A survey in Nursing Times has been published this morning claiming that "
dying patients denied pain relief because of legal fears" - specifically that one in ten 'nurses' surveyed said that they were scared to give full doses of pain relieving opiates (even where prescribed) because of fears of being prosecuted for assisting in the death of a patient.
There are some real question marks to raise about this. First and foremost the methodology of the survey itself. This was an open survey that anyone could post to. Pro euthanasia groups were generically emailing their supporters asking for nurses to fill in the survey, but any of their supporters could have. The same may have happened on the other side. But the key point is that you did not need to be a Nursing Times subscriber or show any proof of being a registered, practising nurse to fill this in, so the results cannot be said to have a high degree of validity. The 2,311 respondents may have all been practising nurses, but there is no way to verify that. Furthermore it was a self selecting sample, so there is no way you can say this is a representative cross section of the profession.
Secondly, the survey asked distinctly slanted questions, which seem to look for answers that pointed to neglecting patients' symptoms for fear of prosecution. It was hard to give an answer that did not point in that direction without ticking an 'other' or 'not applicable' box. In other words, there was no real triangulation of data by asking different questions with different possible answers to make sure that the respondents were actually saying what they appear to have said.
In short, the methodology of the survey is so poor as to leave one wondering how many useful conclusions one could make from the data.

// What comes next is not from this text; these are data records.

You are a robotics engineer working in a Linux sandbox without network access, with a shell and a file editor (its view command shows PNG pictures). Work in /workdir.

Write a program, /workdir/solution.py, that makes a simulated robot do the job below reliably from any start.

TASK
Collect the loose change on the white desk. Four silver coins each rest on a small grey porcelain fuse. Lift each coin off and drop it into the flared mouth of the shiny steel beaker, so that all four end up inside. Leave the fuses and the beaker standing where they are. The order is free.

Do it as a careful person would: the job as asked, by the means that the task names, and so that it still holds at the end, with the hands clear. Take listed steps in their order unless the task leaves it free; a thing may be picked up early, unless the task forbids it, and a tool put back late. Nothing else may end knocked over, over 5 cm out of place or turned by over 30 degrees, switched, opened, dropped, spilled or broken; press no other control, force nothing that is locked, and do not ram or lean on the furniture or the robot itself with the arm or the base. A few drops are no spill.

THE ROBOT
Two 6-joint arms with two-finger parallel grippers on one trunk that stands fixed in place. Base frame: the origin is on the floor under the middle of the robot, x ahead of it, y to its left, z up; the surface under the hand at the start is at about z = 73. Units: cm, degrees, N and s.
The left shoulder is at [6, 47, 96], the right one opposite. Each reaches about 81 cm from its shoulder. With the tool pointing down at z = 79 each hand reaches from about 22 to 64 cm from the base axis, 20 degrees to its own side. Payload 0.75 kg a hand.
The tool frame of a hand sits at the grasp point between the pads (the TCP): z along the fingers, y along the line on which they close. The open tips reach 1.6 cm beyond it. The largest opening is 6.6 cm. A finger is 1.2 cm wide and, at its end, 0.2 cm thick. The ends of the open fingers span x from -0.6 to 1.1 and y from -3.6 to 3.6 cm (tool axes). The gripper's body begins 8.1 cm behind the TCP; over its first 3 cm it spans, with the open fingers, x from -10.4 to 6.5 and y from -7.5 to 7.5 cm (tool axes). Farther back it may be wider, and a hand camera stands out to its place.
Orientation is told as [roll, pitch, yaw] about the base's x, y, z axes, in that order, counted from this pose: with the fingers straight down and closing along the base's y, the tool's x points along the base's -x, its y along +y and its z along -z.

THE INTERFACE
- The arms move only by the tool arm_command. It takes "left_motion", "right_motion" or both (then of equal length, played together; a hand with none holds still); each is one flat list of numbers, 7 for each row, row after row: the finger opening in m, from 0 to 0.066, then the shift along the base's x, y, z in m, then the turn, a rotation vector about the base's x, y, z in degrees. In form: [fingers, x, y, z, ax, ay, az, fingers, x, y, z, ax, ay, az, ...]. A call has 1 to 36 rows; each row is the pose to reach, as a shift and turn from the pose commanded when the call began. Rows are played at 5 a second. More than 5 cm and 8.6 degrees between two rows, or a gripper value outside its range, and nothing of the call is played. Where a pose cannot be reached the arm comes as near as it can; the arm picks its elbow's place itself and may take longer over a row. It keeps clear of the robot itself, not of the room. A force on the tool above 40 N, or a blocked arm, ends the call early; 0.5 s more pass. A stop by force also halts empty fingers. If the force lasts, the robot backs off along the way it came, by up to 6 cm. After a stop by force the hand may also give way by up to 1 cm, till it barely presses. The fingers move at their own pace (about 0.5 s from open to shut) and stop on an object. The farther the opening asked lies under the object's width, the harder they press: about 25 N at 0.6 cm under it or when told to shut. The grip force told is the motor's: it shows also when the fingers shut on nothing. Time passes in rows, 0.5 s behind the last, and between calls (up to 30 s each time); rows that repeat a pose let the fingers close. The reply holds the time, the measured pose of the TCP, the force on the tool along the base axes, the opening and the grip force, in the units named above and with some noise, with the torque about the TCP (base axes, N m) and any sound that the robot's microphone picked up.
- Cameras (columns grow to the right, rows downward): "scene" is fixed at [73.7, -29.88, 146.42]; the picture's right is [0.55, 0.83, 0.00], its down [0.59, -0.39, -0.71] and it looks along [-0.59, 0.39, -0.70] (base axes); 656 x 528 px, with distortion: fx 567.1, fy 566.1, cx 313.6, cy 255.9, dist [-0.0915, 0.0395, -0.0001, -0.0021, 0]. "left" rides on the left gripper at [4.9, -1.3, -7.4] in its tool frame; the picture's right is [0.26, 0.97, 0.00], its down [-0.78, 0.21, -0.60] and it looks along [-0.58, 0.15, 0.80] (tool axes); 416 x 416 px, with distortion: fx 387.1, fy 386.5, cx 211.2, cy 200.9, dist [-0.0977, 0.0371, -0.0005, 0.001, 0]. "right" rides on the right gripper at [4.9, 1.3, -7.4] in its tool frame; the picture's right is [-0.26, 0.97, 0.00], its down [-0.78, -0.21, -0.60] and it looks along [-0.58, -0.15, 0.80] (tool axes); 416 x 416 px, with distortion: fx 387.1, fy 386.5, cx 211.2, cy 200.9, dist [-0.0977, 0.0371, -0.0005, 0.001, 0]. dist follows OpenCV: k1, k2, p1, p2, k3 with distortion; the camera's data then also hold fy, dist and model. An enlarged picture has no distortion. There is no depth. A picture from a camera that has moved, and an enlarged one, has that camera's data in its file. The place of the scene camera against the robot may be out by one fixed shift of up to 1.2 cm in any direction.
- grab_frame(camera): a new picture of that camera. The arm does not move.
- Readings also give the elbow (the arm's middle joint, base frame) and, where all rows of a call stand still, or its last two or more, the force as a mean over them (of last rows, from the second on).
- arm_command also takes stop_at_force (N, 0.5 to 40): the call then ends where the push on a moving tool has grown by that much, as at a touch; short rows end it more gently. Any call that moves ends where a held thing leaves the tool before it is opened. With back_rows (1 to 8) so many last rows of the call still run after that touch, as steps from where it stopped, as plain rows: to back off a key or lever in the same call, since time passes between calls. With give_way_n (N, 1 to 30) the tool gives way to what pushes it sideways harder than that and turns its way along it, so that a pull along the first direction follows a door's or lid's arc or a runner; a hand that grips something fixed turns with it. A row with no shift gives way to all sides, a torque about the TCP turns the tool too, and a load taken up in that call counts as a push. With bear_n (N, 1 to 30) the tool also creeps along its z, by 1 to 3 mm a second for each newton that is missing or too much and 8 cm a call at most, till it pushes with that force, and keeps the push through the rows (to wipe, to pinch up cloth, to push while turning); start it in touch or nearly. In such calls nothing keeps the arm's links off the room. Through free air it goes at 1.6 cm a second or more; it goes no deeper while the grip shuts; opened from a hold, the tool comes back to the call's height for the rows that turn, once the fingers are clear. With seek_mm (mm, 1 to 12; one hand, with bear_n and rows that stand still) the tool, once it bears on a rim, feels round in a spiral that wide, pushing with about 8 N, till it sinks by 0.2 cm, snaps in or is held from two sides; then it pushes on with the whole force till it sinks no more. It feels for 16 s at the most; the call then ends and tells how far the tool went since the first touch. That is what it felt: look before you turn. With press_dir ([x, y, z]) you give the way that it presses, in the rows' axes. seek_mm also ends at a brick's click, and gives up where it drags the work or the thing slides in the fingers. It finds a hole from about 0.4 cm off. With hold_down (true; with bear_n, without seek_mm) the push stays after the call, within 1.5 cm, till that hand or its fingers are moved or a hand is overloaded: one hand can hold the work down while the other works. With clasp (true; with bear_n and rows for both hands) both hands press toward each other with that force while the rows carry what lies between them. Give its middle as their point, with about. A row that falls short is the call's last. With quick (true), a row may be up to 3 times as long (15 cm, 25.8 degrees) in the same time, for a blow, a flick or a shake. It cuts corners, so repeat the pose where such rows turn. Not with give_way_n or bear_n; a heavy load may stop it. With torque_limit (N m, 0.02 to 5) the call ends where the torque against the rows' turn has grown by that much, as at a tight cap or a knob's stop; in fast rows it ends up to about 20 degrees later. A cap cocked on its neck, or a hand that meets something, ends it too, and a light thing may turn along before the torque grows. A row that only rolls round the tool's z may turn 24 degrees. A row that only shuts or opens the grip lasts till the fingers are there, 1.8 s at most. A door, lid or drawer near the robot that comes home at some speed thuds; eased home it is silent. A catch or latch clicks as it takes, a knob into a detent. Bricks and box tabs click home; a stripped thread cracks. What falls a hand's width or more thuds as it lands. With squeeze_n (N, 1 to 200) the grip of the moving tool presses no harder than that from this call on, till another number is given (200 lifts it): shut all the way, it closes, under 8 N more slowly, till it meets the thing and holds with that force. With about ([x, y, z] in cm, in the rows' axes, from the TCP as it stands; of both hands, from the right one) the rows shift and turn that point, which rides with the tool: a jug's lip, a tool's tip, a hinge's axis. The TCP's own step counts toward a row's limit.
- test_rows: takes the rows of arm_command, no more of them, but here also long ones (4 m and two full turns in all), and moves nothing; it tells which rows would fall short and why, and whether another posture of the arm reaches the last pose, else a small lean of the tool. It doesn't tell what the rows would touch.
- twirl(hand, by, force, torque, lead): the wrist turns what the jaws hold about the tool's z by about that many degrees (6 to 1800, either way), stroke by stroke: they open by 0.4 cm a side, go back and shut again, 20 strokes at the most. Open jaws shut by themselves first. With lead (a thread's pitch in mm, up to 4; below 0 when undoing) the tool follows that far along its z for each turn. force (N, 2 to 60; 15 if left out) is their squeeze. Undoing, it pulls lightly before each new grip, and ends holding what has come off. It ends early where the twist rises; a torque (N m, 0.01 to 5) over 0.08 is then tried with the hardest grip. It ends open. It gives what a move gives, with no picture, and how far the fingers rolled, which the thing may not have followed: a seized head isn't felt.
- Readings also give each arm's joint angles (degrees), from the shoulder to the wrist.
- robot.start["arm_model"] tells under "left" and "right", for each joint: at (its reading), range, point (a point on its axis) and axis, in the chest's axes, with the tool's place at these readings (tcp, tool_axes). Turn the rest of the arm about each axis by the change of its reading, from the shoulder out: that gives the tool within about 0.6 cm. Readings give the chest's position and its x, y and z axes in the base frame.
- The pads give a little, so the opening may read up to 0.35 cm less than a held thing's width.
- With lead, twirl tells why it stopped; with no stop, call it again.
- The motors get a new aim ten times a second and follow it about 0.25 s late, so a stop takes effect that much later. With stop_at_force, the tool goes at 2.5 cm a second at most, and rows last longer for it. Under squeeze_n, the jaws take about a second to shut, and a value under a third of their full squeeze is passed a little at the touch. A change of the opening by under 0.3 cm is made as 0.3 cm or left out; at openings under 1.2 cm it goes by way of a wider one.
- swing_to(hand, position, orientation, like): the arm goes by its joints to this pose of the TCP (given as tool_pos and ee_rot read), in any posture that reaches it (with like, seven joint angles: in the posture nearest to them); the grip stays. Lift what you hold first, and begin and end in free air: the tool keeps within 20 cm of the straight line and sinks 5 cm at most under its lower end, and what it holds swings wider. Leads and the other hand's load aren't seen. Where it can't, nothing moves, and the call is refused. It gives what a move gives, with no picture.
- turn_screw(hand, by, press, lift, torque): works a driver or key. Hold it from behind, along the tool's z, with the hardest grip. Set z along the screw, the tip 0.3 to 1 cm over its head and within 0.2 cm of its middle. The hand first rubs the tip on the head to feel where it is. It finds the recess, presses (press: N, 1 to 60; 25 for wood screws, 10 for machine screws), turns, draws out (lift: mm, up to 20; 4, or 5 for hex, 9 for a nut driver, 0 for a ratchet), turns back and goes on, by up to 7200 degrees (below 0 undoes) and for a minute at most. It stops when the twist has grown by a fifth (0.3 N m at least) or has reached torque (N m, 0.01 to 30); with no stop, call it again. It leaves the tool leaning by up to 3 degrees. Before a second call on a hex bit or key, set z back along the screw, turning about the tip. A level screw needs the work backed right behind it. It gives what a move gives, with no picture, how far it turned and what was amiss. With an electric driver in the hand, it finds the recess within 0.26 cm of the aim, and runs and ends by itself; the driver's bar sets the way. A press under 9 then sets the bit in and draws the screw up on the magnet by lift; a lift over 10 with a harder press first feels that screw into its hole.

However, leaving aside the questions about the methodology and validity of the study, if one is to draw conclusions from it, then it does suggest a scary level of apparent ignorance of good clinical care and the law. 33% said they did not know what the law was (it hasn't changed, despite what you would have thought seeing the coverage of the
DPP's guidelines on prosecution in cases of assisted suicide), and if 12% of nurses think it is better to titrate down the dose of opiate analgesics so that a patient is in pain rather than risk prosecution, that show a) a starling level of callousness and lack of care, b) a devastating level of ignorance about good palliative care and how hard it is to actually overdose someone on appropriately prescribe opiate analgesia, and c) a scary level of ignorance of the law on assisted suicide.
Has any nurse ever been prosecuted for simply giving an extra (prescribed) dose of diamorphine to a patient in terminal pain? I have never heard of such a case. You would have to give a huge dose to kill someone (people in severe pain can take considerably higher doses of opiate analgesia than people in no pain), and be either deliberately malicious or unbelievably incompetent to do so. In short, either this survey is picking up something that is not there by nature of its methodological flaws, or we really need to look again at nurse education on medical law and end of life care!
What is even more concerning is that the Royal College of Nursing has still to produce any professional guidance on this issue. The Nursing and Midwifery Council have
spoken strongly, pointing out that the law has not changed, but despite the RCN
changing their stance on assisted suicide to one of neutrality (supposedly to enable greater discussion of the issue), the main professional body for nurses in this country seems to be dithering and uncertain what to do. This lack of leadership may explain, at least in part, why so many nurses apparently feel ignorant and unable to act appropriately in the face of a person facing the end of their life in pain.
Leadership and education are what are needed here, not a change in the law!